Still . . . Doctor Rigannio, a kindly man, had been letting him be something of an assistant, in the past month or so that he'd been visiting Dorma. Now that he was here he spent more time with him, so long as it was within the House. And Rigannio'd been listening, carefully, to what Marco had poured out to him about Sophia's cures. That information—slowly, carefully, and with no clues as to the source—was something Doctor Rigannio had taken to leaking back into the Accademia. It wasn't heretical; and Marco had already seen evidence that it was coming back down to canalside, as the herb-hunters were pointed to new plants, and the results coming into the apothecaries. So he'd done that much good.


And there was something else. He'd been watching these aristocrats, and from the inside vantage point. No one thought any the worse of the Casa heads for having hobbies—some of them pretty odd. Old man Renzi cultivated entertainers. Bruno Bruschi studied Venetian insect life. Carlo di Zecchilo played the flute. Angelo Ponetti made lace, for God's sake! As long as it didn't obsess you, the way the Doge's clockwork toys did, a hobby was actually considered genteel.

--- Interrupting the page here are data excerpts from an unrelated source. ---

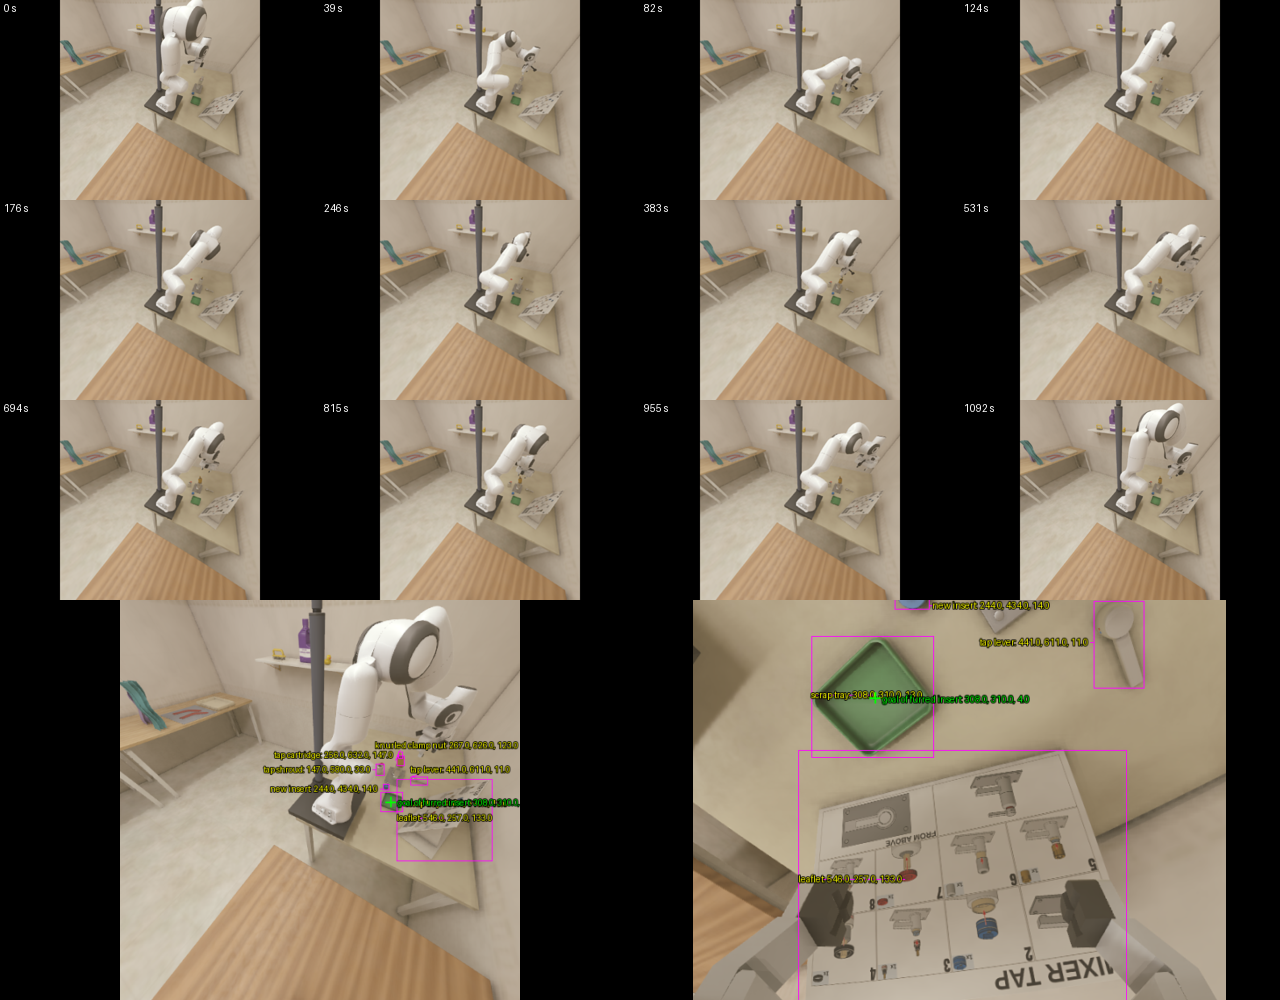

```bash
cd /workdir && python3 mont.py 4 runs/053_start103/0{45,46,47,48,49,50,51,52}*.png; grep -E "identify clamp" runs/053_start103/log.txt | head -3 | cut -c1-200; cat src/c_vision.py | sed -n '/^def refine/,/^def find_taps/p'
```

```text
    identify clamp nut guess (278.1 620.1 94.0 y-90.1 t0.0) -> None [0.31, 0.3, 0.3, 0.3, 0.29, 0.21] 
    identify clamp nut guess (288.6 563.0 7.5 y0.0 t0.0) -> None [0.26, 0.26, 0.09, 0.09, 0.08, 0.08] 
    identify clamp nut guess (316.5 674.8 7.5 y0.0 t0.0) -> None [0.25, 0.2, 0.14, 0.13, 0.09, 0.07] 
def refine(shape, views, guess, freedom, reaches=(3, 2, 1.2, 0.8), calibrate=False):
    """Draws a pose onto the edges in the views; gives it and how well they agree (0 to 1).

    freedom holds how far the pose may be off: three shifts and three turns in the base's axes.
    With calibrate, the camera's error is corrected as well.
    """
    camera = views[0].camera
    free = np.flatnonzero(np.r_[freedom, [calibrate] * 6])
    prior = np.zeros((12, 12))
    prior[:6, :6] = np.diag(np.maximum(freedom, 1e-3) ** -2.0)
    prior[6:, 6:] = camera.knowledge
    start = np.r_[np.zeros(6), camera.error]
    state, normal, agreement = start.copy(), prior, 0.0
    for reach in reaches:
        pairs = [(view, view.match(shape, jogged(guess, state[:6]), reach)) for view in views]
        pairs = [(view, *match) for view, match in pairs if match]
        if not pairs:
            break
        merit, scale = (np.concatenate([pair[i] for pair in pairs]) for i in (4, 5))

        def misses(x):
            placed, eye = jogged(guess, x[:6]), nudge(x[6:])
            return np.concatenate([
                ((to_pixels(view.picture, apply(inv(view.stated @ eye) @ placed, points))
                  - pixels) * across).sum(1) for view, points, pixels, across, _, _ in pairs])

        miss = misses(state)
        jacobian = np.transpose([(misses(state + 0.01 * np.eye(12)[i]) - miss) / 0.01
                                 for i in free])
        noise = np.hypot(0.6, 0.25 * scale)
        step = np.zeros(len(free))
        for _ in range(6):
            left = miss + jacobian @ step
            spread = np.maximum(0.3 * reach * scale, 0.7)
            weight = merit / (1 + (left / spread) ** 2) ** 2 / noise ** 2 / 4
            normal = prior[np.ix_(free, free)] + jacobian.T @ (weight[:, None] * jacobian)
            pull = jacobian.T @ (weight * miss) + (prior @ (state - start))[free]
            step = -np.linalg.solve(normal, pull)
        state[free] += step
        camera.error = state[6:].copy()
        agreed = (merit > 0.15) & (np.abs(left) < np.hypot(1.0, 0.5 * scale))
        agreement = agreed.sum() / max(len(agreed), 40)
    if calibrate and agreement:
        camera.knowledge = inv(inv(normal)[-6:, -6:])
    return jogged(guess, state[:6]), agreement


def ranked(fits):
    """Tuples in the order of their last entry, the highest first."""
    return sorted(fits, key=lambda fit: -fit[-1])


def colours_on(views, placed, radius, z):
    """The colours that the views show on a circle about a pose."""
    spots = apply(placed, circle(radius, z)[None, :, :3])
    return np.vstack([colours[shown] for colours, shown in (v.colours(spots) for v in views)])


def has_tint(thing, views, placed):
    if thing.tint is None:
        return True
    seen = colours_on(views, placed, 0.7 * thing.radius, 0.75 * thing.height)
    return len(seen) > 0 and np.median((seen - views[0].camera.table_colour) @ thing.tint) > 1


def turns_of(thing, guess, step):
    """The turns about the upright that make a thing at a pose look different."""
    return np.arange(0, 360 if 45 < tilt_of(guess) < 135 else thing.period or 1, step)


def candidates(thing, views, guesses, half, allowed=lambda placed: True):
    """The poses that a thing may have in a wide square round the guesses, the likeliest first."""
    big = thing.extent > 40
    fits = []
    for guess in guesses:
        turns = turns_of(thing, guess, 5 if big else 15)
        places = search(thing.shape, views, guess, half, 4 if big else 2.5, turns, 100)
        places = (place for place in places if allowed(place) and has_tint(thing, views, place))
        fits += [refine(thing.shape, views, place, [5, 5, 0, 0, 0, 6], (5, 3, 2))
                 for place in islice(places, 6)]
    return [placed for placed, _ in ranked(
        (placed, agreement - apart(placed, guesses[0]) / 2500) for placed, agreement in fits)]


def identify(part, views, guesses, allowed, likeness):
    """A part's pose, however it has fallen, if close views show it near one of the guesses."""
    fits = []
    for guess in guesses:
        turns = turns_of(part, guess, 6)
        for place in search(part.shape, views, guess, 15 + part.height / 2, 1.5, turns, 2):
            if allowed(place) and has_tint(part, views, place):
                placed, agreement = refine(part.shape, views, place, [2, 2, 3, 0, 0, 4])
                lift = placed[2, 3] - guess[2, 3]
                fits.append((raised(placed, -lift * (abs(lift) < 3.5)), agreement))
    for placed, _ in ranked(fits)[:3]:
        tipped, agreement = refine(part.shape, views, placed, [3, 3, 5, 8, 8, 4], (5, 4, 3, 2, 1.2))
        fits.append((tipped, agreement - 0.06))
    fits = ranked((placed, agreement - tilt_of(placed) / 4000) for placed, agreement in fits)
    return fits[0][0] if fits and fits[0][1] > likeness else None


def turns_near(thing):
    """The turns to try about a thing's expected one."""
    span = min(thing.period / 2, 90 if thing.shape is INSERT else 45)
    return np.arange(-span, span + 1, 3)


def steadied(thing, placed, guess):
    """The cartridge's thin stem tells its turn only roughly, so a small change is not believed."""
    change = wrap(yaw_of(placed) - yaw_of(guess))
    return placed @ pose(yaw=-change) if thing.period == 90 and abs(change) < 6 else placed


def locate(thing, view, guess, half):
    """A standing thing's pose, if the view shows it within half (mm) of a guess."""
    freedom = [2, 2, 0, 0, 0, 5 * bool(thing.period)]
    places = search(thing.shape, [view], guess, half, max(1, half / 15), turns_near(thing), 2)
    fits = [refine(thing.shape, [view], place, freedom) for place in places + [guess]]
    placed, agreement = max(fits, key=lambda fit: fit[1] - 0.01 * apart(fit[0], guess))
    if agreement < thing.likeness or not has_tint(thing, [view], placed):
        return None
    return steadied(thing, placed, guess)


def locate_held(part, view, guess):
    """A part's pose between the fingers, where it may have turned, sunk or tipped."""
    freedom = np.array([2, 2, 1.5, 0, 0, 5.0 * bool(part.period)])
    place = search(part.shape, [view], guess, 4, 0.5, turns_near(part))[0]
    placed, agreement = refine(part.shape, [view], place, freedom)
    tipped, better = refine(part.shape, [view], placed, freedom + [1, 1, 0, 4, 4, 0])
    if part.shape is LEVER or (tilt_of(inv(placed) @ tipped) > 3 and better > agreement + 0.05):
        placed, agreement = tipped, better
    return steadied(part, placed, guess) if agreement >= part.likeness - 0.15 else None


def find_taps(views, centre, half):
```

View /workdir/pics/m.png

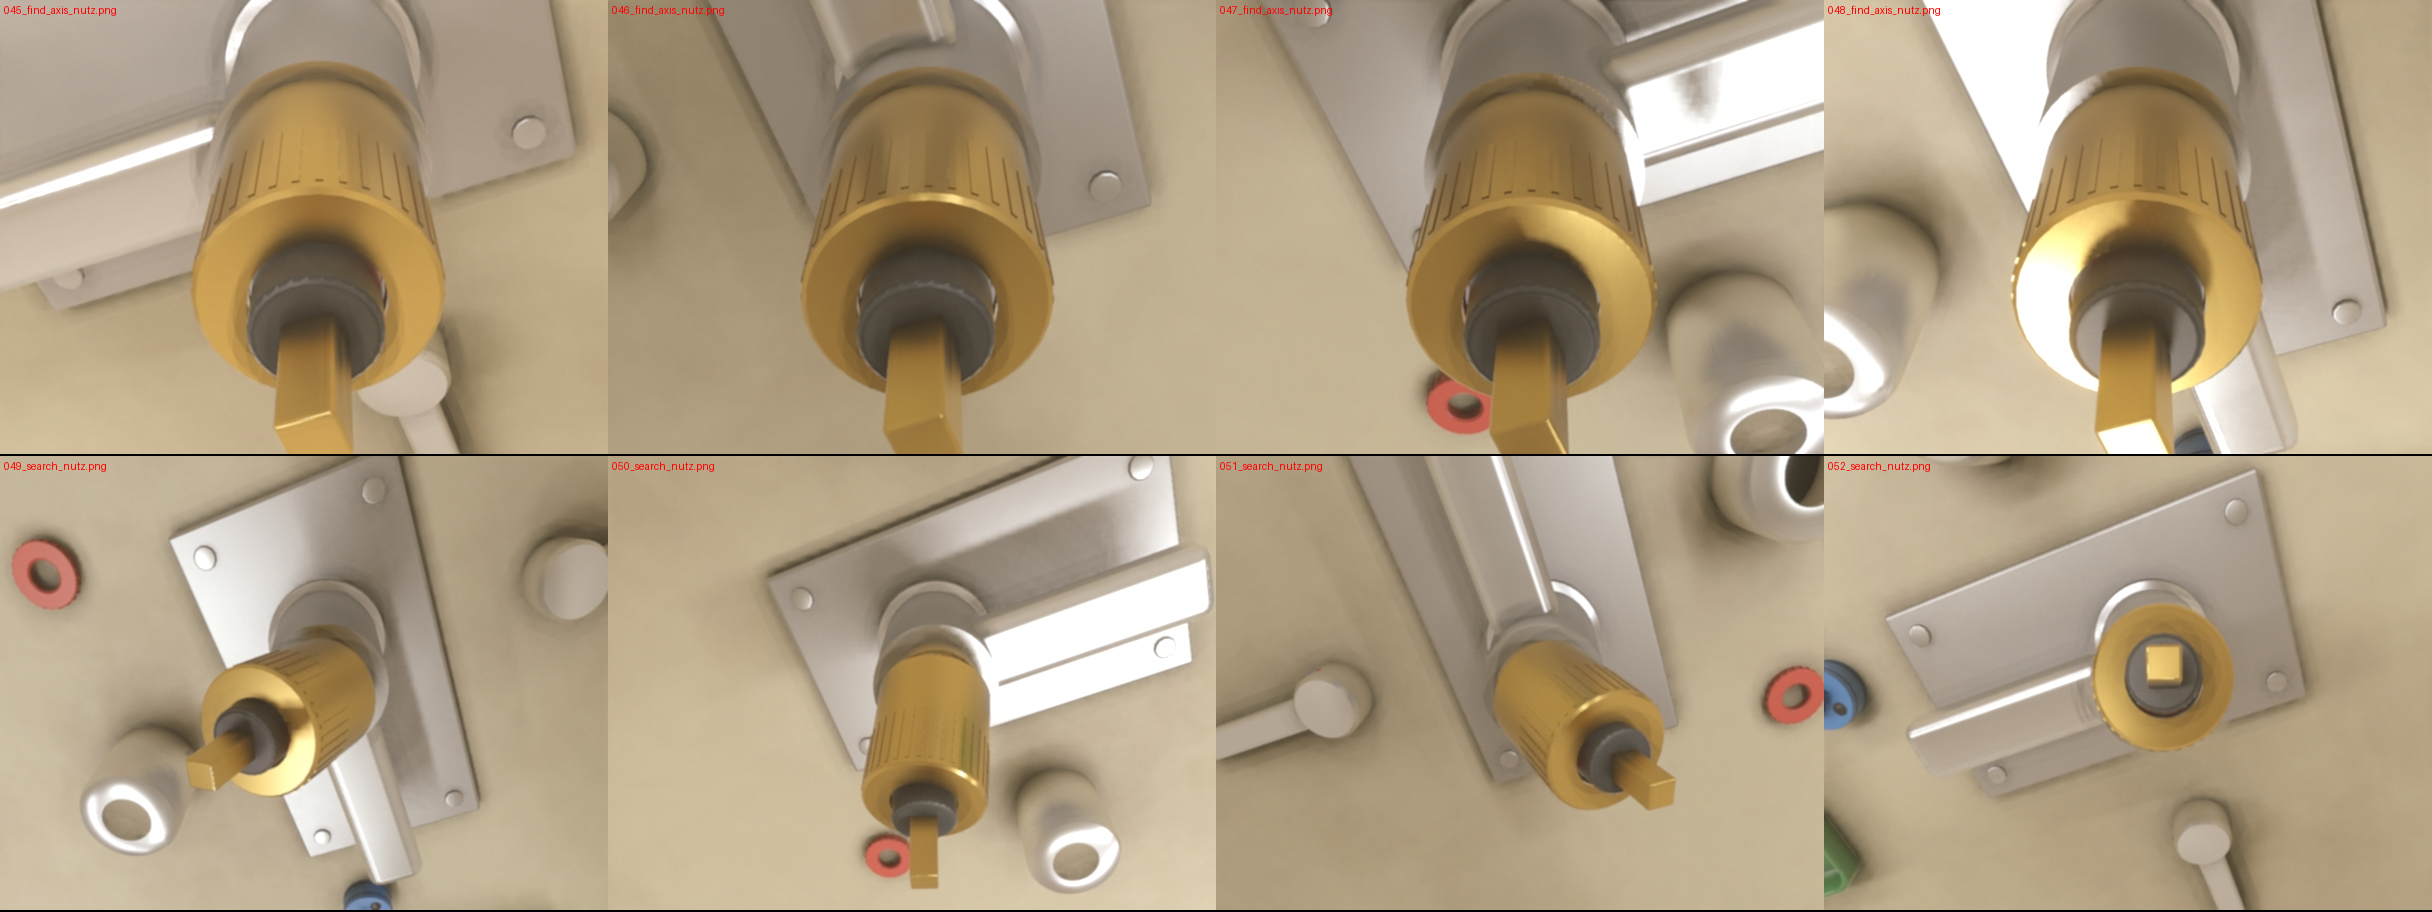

There was no reason why the head of an old Case Vecchie family like the Valdosta couldn't indulge himself in a hobby of medicine. And if he chose to treat the impoverished canalers and canalsiders, well, the medical establishment would be relieved that he wasn't taking away potentially paying patients, and his peers would consider it no more than mildly eccentric. He could work it out with the priests by explaining that he was discharging religious obligations. As for having the time to do this, he'd been watching Petro; and yes, he was busy, but he did have some leisure time. It was possible.


And the opportunity to so indulge himself—the training to be able to do so—would have come without any strings attached other than those of duty to his family. Not Strega, not Dorma. There were other ramifications—of potential benefit to both Valdosta and Aldanto. He could earn loyalty and gratitude for Valdosta down along canalside that no amount of money could buy. He could earn friends for his Family, and ears for Caesare Aldanto.


"I'm kind of lost here," he had been saying to his patients, or his patients' parents. They knew by his accent that he wasn't canalside born, though what they made of him, he couldn't guess. "I don't know canalside. I need friends in the trade, friends who'd tell me when somebody's setting up to cheat me or hurt me. Not spies, Lord and Saints, no! Just friends—who'll give me a ride now and again, give me warning if there's a bullyboy on my tail, and tell me the common gossip everybody knows, but nobody else would tell me. That's help, honest help, worth more than silver, worth more than enough to clear any debt."


Those who'd insisted on paying him with goods instead of that asked-for help, he'd had leave the stuff in front of Harrow's hole. It kept disappearing, so he assumed Harrow was getting most of it. He doubted anyone else was. That part of Castello had become mysteriously free from crime of late . . .


He sighed, and got to his feet. It was hard, trying to think out all the ramifications of something. He was so used to living one day at a time, not thinking beyond the needs of the season. Now—


Now it was time for dancing lessons. Pah. Dancing lessons. He'd been here a week and needed to get out and see Kat. But he wasn't sure what to tell her. She was a commoner, a smuggler. He was now one of the Case Vecchie. How was she going to take that? She was the greatest darling in nature. But touchy about her home. It must be very simple and poor and she didn't seem to want him to know where it was.


How would he handle that, now? How would he handle anything?


He didn't know. All he knew was the meaning of the sword, there in its rightful place.


Dell'este steel. Dell'este honor. It had been returned to him. He had no choice but to honor it. Nor, he discovered, probing his heart, did he have any desire not to honor it.